Dr. Yuan Lei | Optoelectronic Sensor | Women Researcher Award
Dr. Yuan Lei | Sichuan University | China
Dr. Yuan Lei is a distinguished female researcher holding a Ph.D. and serving as an Associate Researcher with expertise in advanced materials and interdisciplinary innovation. Her research is centered on the design and synthesis of photoelectric polymeric materials and the development of photoelectric sensors, areas that play a pivotal role in modern energy and information technologies. By integrating machine learning into her work, she brings a progressive and data-driven approach to material design, enabling greater precision, efficiency, and adaptability in applications. Dr.
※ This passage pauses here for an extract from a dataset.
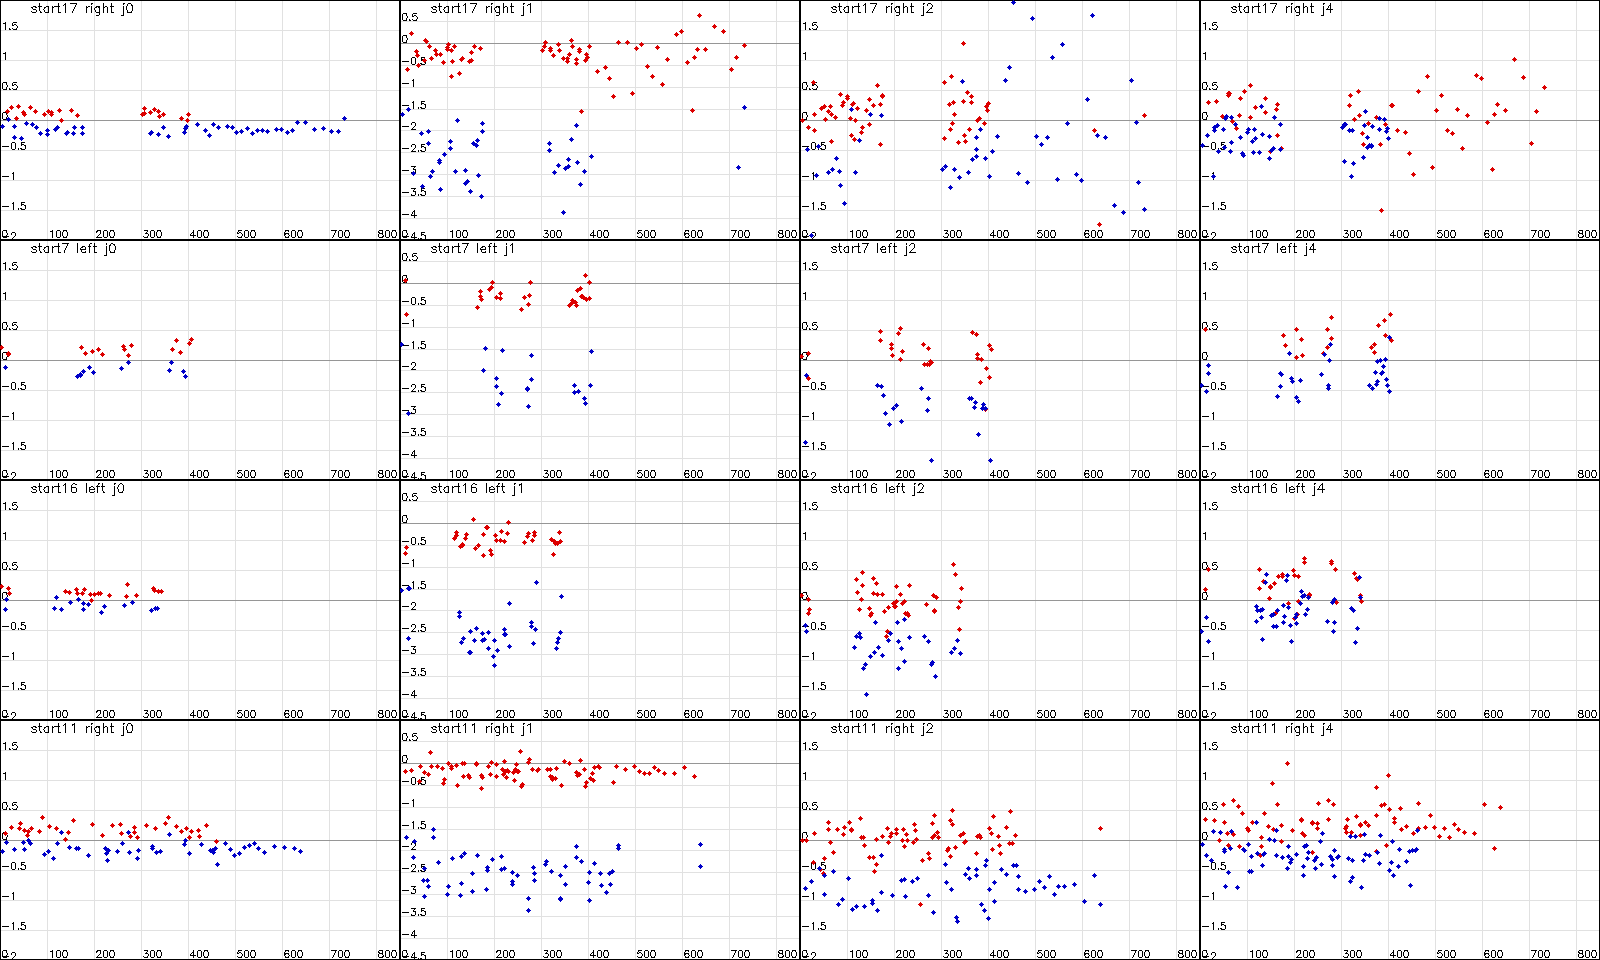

Lei’s academic journey and professional achievements at a young age reflect her dedication to pushing the boundaries of science and technology, particularly in the rapidly evolving fields of photoelectric systems and intelligent material design. With her strong background and commitment, she represents a new generation of researchers whose contributions are shaping the future of innovative and sustainable solutions across industries.
Publication Profile
Academic Profile
Dr. Yuan Lei is a dedicated researcher and academic professional currently serving at Sichuan University, Chengdu, China, where she has been employed. With a doctoral degree from Sichuan University, she has established herself as a promising scholar in the fields of material science and applied technology. Her expertise lies in the design and synthesis of photoelectric polymeric materials and the development of photoelectric sensors, contributing significantly to advancements in modern energy and intelligent systems. She further integrates machine learning into her research, combining computational methods with experimental approaches to achieve innovative outcomes. As an Associate Researcher, Dr. Lei’s work reflects both depth and interdisciplinarity, positioning her at the forefront of emerging research in smart materials and sustainable technology applications. Her academic trajectory highlights a commitment to scientific excellence, innovation, and future-oriented solutions that are valuable to academia, industry, and society.
Research Focus
Dr. Yuan Lei’s research focus lies at the intersection of advanced polymer science, materials engineering, and intelligent systems, with a strong emphasis on creating sustainable and high-performance materials for diverse technological applications. Her work explores the design of dynamic polyurethanes aimed at enhancing asphalt performance, highlighting her contributions to infrastructure durability and environmental adaptability. She also investigates recyclable and strain-responsive sensors, utilizing multilevel strong and weak dynamic structures to improve sensitivity and reusability under low strain conditions, which has significant implications for wearable electronics and smart devices. Her studies extend to phase-change materials with high latent heat for photothermoelectric conversion, reflecting her commitment to sustainable energy storage and conversion solutions. Furthermore, she has developed healable azobenzene polymers that undergo photoinduced reversible solid-to-liquid transitions, offering innovative pathways in self-healing and reprocessable materials. Collectively, her research bridges functional polymers, photoelectric applications, and machine learning integration, defining her as a leader in smart and sustainable material innovations.
Publication Top Notes
Design of Dynamic Polyurethanes toward Ultrahigh-Performance Asphalt
Year: 2025
Designing Highly Strain-Responsive and Recyclable Sensors Via Multilevel Strong and Weak Dynamic Structures Under Low Strain
Year: 2025
Citations: 2
High Latent Heat and Recyclable Phase-Change Materials for Photothermoelectric Conversion
Year: 2025
Healable, Glassy Azobenzene Polymers at Room Temperature Based on Photoinduced Reversible Solid-to-Liquid Transitions
Year: 2025
Conclusion
Dr. Yuan Lei stands out as a promising and talented researcher whose work combines advanced material science with cutting-edge machine learning applications. Her accomplishments make her a strong candidate for the Research for Women Researcher Award, and with continued contributions in publications, collaborations, and mentorship, she could emerge as a leading figure inspiring future generations of women in science and technology.